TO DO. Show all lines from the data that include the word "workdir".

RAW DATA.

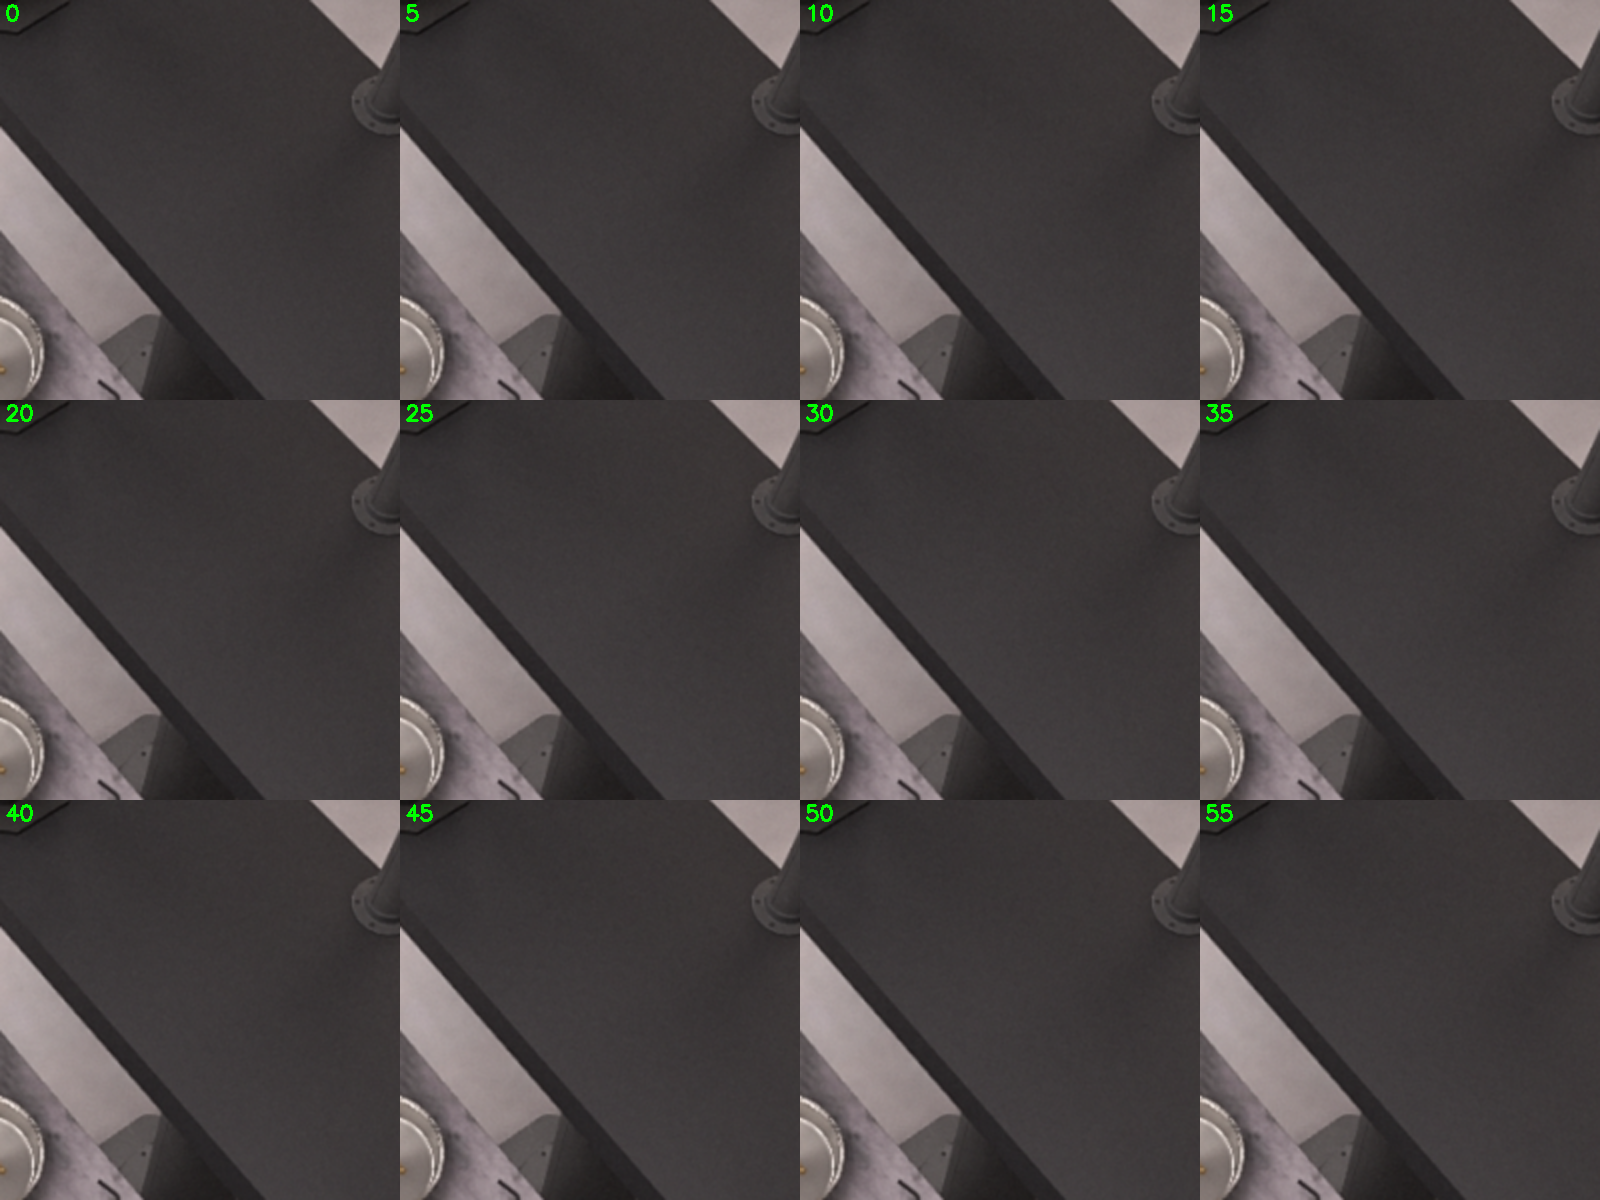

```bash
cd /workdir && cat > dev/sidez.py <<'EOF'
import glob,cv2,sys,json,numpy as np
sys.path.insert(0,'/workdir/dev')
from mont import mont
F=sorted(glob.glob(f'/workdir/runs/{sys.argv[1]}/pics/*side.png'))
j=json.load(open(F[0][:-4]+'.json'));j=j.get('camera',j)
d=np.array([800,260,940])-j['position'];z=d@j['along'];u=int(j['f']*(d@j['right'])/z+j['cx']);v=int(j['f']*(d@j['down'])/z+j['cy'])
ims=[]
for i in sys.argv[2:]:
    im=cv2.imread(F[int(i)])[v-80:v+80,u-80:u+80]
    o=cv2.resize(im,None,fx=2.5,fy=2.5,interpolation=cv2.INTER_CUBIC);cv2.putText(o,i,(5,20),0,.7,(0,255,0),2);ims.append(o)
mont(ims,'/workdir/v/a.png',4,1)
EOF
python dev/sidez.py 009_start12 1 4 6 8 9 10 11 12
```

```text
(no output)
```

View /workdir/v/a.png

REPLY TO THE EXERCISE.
cd /workdir && cat > dev/sidez.py <<'EOF'
sys.path.insert(0,'/workdir/dev')
F=sorted(glob.glob(f'/workdir/runs/{sys.argv[1]}/pics/*side.png'))
mont(ims,'/workdir/v/a.png',4,1)
View /workdir/v/a.png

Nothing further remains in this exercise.